I LIBERAL CONSERVATORI   
di Luigi Mazzella

 
Dal crollo dell’impero sovietico, non v’è forza politica che non si definisca “liberale”. La necessità di fare ordine nei termini e nei concetti più abitualmente usati, parlando di “liberalismo”, è divenuta più essenziale che mai. E ciò possibilmente senza fare ricorso all’abusata tripartizione “destra-centro-sinistra” che può solo confondere ulteriormente le idee, anzi che chiarirle. La prima espressione da chiarire è “liberal conservatore” che non è affatto sinonimo di reazionario, anche se nell’uso comune v’è un uso promiscuo dei due termini. Un “reazionario” tende a ripristinare un assetto sociale e politico che è stato storicamente superato; è un fautore e un nostalgico del “passato”, del “vecchio” pregiudizialmente contrario al nuovo. Un “liberal conservatore”, invece, intende conservare “l’esistente” perché lo ritiene migliore di ogni mutamento della realtà socio-politica; non solo non vuole qualcosa di nuovo e di diverso, ma non intende neppure “ripristinare” un bel niente. Gli sta bene ciò che “è”. Punto!
Se si scende all’analisi delle situazioni politiche concrete, tutto diventa più chiaro.

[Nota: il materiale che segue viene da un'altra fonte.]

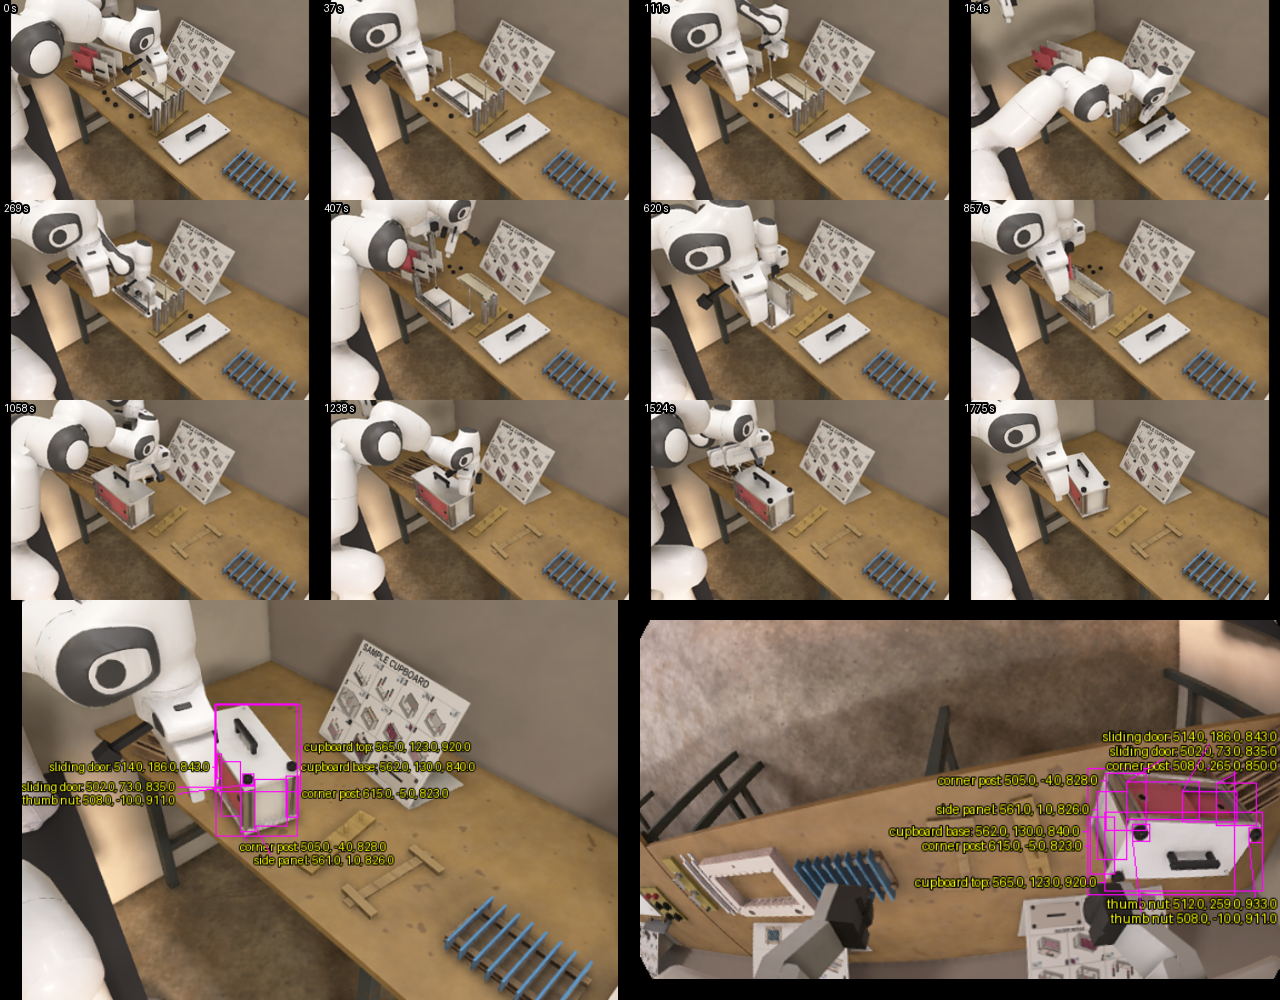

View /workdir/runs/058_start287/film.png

L’azione politica di un liberal conservatore tende, infatti, a mantenere in vita (id est: conservare) il capitalismo industriale-manifatturiero che altre forze politiche e sociali vorrebbero trasformare in capitalismo finanziario o monetario, realizzando, in concreto, la profezia di Karl Marx. Con evidente pasticcio terminologico a volere ciò, sono invece (nel mondo anglosassone) i sedicenti liberal, che, per distinguersi dai conservatori, si auto-qualificano “progressisti” e “innovatori” e affermano di richiamarsi alla cultura europea della parte continentale che, com’è noto, è fortemente influenzata dalla cultura franco-tedesca (illuminismo gallico e idealismo hegeliano). Allo stato delle cose, quindi, è liberal chi contrasta il sistema industriale, con le sue asserite strutture manifatturiere inquinanti, ritenute responsabili della progressiva e ineluttabile distruzione del Pianeta (buco nell’ozono, riscaldamento della crosta terrestre e via dicendo). I liberal, pur senza dichiararlo espressamente (sarebbe un suicidio politico farlo), tendono a favorire il monetarismo dell’alta Finanza di Wall Street e della City e annoverano molti seguaci: i democratici americani, i laburisti e i liberal inglesi, i socialdemocratici e i cristiano sociali euro-continentali, i liberali dell’ALDE, italiani inclusi.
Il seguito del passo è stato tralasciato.